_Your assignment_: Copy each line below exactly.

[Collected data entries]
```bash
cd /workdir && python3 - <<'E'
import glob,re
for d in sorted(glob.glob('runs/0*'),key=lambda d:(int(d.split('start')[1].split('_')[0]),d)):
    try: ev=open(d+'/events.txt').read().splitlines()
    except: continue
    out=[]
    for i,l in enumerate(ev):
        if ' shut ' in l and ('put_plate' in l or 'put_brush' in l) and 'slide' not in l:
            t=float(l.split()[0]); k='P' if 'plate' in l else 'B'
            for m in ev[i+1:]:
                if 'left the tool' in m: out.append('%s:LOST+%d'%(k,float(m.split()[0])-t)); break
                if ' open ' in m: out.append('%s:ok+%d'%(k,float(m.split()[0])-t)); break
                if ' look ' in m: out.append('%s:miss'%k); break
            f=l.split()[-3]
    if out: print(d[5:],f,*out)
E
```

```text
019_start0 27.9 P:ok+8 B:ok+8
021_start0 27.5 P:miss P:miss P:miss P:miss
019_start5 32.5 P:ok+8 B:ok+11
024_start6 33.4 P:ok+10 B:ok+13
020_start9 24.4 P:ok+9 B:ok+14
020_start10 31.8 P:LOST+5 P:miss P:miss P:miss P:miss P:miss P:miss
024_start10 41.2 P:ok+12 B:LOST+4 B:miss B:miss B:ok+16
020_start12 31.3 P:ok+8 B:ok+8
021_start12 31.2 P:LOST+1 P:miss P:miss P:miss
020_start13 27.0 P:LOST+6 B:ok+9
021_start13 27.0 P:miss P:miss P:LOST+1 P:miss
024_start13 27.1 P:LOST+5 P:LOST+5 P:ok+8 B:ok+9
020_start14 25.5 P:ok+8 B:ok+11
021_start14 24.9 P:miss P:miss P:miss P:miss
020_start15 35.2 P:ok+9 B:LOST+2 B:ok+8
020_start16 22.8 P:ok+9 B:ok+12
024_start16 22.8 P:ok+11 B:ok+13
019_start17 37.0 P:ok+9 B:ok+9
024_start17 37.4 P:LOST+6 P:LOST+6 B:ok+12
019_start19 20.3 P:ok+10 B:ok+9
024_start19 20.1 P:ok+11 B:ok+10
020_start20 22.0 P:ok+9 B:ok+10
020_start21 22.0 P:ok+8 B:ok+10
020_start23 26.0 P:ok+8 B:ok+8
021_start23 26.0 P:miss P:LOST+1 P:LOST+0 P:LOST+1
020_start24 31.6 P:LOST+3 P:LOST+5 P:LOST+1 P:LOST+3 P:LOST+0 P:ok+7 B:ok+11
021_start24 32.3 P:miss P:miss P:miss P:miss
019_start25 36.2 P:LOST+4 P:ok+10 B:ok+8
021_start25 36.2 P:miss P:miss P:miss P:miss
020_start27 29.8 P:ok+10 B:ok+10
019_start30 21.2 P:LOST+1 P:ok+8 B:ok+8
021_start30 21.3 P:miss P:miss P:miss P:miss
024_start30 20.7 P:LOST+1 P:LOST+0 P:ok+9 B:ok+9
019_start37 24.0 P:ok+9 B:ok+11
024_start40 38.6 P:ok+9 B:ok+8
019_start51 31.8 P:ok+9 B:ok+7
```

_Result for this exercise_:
```bash
cd /workdir && python3 - <<'E'
import glob,re
for d in sorted(glob.glob('runs/0*'),key=lambda d:(int(d.split('start')[1].split('_')[0]),d)):
    try: ev=open(d+'/events.txt').read().splitlines()
    except: continue
    out=[]
    for i,l in enumerate(ev):
        if ' shut ' in l and ('put_plate' in l or 'put_brush' in l) and 'slide' not in l:
            t=float(l.split()[0]); k='P' if 'plate' in l else 'B'
            for m in ev[i+1:]:
                if 'left the tool' in m: out.append('%s:LOST+%d'%(k,float(m.split()[0])-t)); break
                if ' open ' in m: out.append('%s:ok+%d'%(k,float(m.split()[0])-t)); break
                if ' look ' in m: out.append('%s:miss'%k); break
            f=l.split()[-3]
    if out: print(d[5:],f,*out)
E
```

```text
019_start0 27.9 P:ok+8 B:ok+8
021_start0 27.5 P:miss P:miss P:miss P:miss
019_start5 32.5 P:ok+8 B:ok+11
024_start6 33.4 P:ok+10 B:ok+13
020_start9 24.4 P:ok+9 B:ok+14
020_start10 31.8 P:LOST+5 P:miss P:miss P:miss P:miss P:miss P:miss
024_start10 41.2 P:ok+12 B:LOST+4 B:miss B:miss B:ok+16
020_start12 31.3 P:ok+8 B:ok+8
021_start12 31.2 P:LOST+1 P:miss P:miss P:miss
020_start13 27.0 P:LOST+6 B:ok+9
021_start13 27.0 P:miss P:miss P:LOST+1 P:miss
024_start13 27.1 P:LOST+5 P:LOST+5 P:ok+8 B:ok+9
020_start14 25.5 P:ok+8 B:ok+11
021_start14 24.9 P:miss P:miss P:miss P:miss
020_start15 35.2 P:ok+9 B:LOST+2 B:ok+8
020_start16 22.8 P:ok+9 B:ok+12
024_start16 22.8 P:ok+11 B:ok+13
019_start17 37.0 P:ok+9 B:ok+9
024_start17 37.4 P:LOST+6 P:LOST+6 B:ok+12
019_start19 20.3 P:ok+10 B:ok+9
024_start19 20.1 P:ok+11 B:ok+10
020_start20 22.0 P:ok+9 B:ok+10
020_start21 22.0 P:ok+8 B:ok+10
020_start23 26.0 P:ok+8 B:ok+8
021_start23 26.0 P:miss P:LOST+1 P:LOST+0 P:LOST+1
020_start24 31.6 P:LOST+3 P:LOST+5 P:LOST+1 P:LOST+3 P:LOST+0 P:ok+7 B:ok+11
021_start24 32.3 P:miss P:miss P:miss P:miss
019_start25 36.2 P:LOST+4 P:ok+10 B:ok+8
021_start25 36.2 P:miss P:miss P:miss P:miss
020_start27 29.8 P:ok+10 B:ok+10
019_start30 21.2 P:LOST+1 P:ok+8 B:ok+8
021_start30 21.3 P:miss P:miss P:miss P:miss
024_start30 20.7 P:LOST+1 P:LOST+0 P:ok+9 B:ok+9
019_start37 24.0 P:ok+9 B:ok+11
024_start40 38.6 P:ok+9 B:ok+8
019_start51 31.8 P:ok+9 B:ok+7
```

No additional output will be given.